America’s freedoms are preserved by the independence of Congress and the courts. The president appoints judges, but does not control them, and the continuance in office of previous presidents’ appointees ensures that the bench is never completely dominated by one party. Congress, too, is independent of the president and more susceptible to changes in public opinion. These facts combine to make certain that our liberties are protected.
These freedoms are constantly under attack, even from those they protect daily. Just last month in The New Republic, writer Jeet Heer suggested that government should censor all political news—fake or otherwise—before an election. If that wasn’t shocking enough, Heer conceded that such a task would be logistically difficult, and called on his readers to consider whether “perhaps governments should outright ban Facebook and other platforms ahead of elections,” whether users are posting about politics or not.
It is chilling that a magazine considered a respectable source of center-left opinion would publish an article proposing that the answer to fake news is abolishing all news within a certain timeframe. Heer’s proposal never mentions the First Amendment and only hints that it may violate Americans’ natural rights, showing the idea to be illiterate as well as totalitarian.
We’ve Gotten Close to This In America
With that idea in mind, let’s imagine another hypothetical scenario: a group of people opposed to Hillary Clinton join to produce a film detailing all of the ways in which they think her election would harm the country.

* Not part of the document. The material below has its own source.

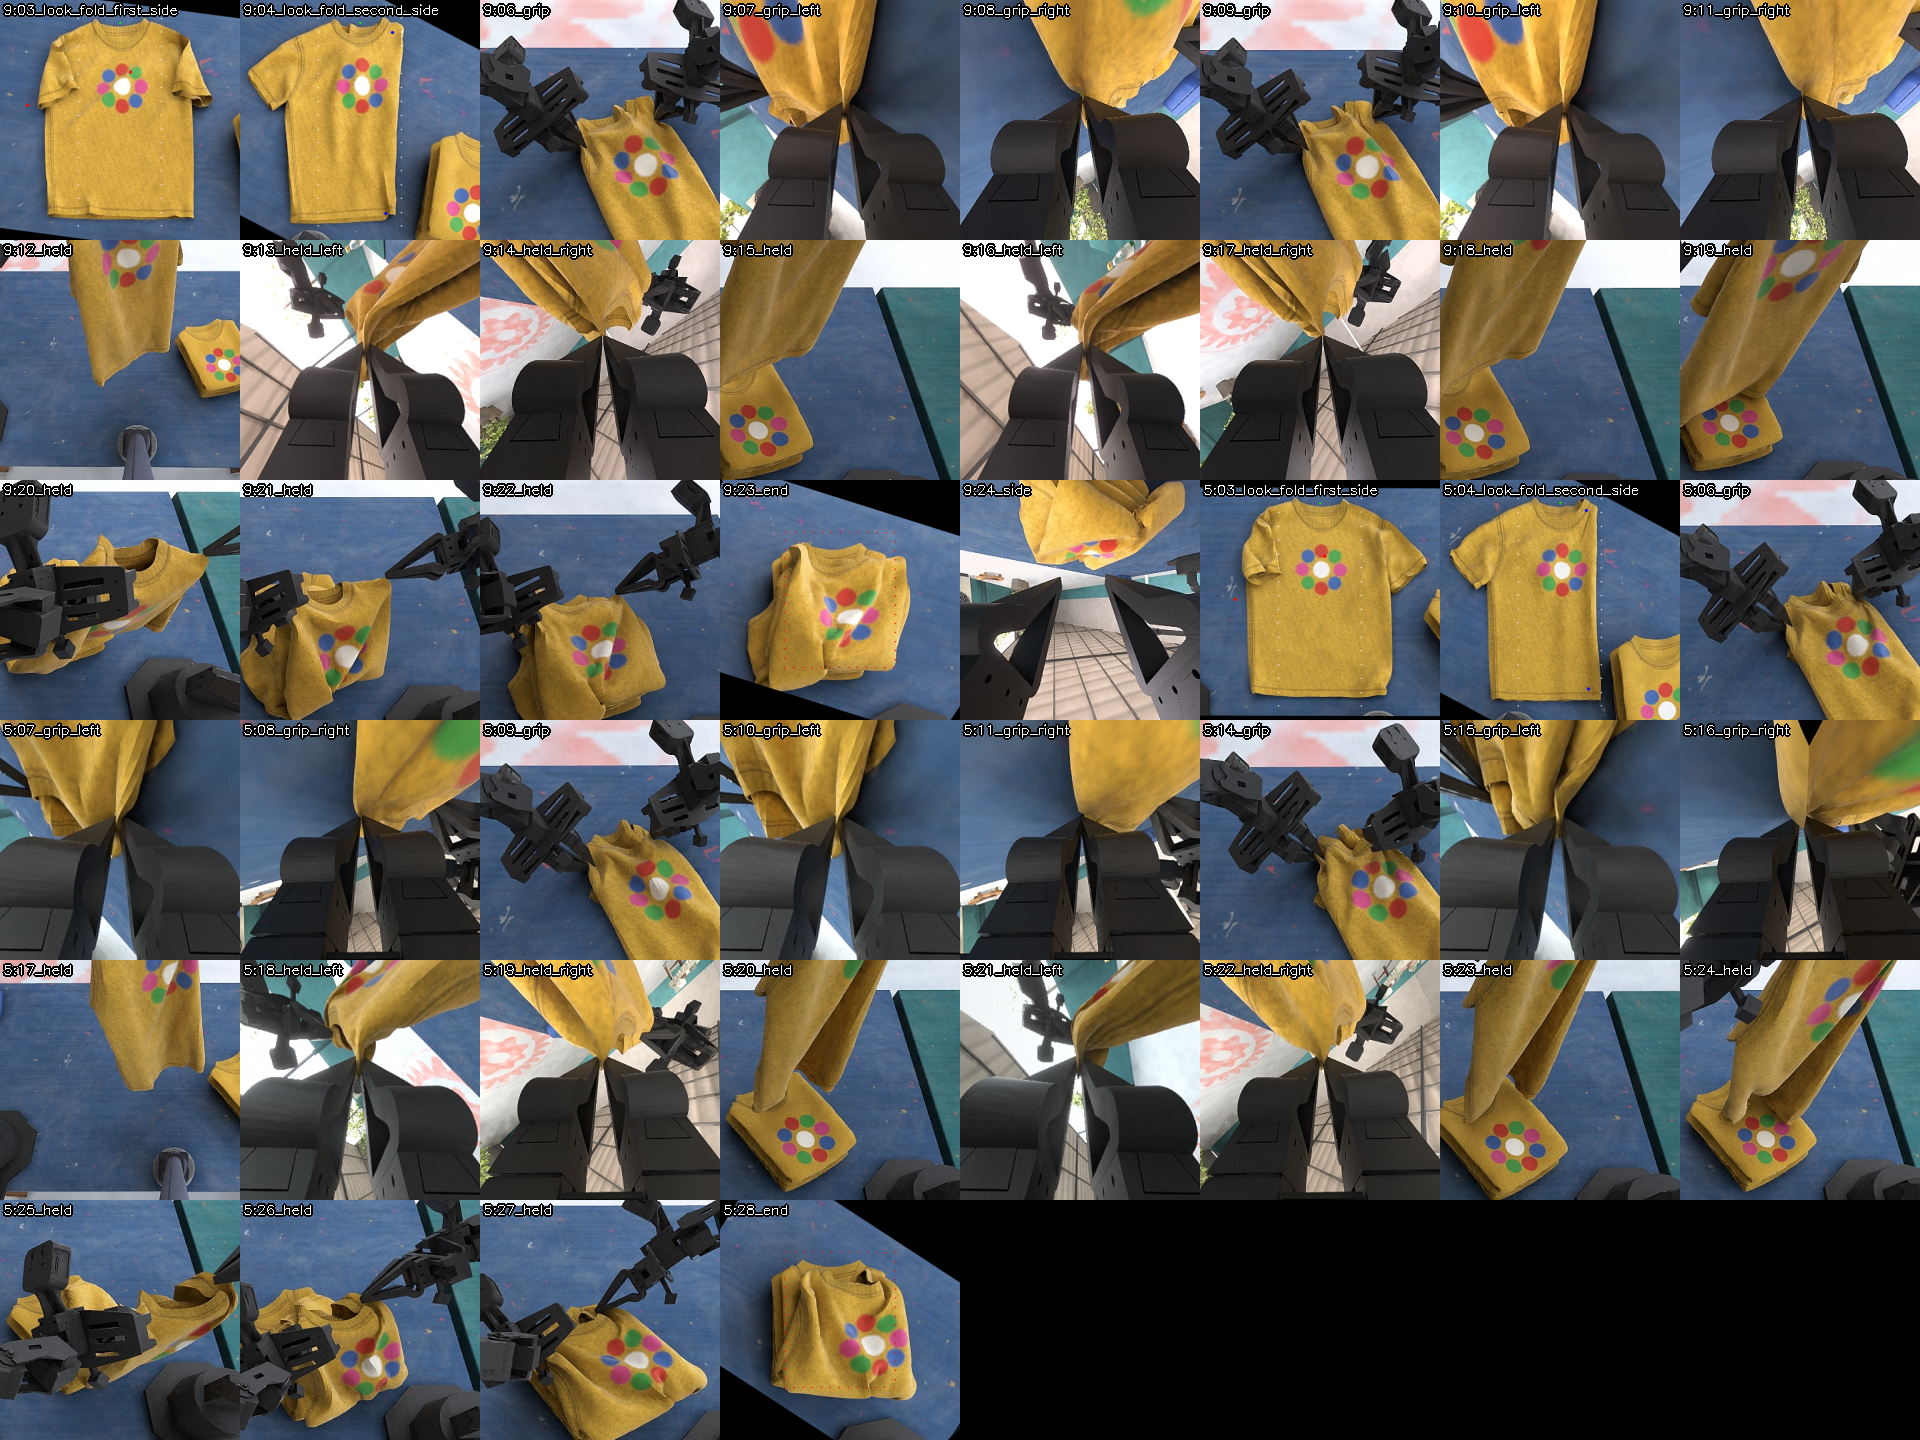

They publish this film to spread their political speech far and wide before the election. The government sues them to stop the film’s distribution and silence the criticism, denying that the First Amendment applies to groups like theirs.
Another tale from a European dystopia? Unfortunately, no: these are the facts from right here in America. They describe the facts in Citizens United v. FEC, in which the American government tried to censor a political message. Thankfully, our tale diverges from the European example above because our courts are independent and our Constitution protects free speech and the publication of the speech.
Cases like Citizens United show that our government is no different from others in trying to stop political speech it finds distasteful. It also shows that our country is different in that the government is prevented from doing so.
When free speech advocates speak of political opponents being jailed by power-mad presidents, they are said to be hyperbolic, imagining a slippery slope to an event that will never come to pass. But it came to pass in France this very month, in a democracy some think has greater press freedoms than ours.
Yet Clinton can tweet whatever she wants in America, and Trump will never be able to “lock her up” for it. That is the genius of our Constitution, and the blessing of our Founding Fathers. Le Pen’s indictment should give Americans renewed cause to be thankful for the freedoms we enjoy and to understand how easily they may slip away.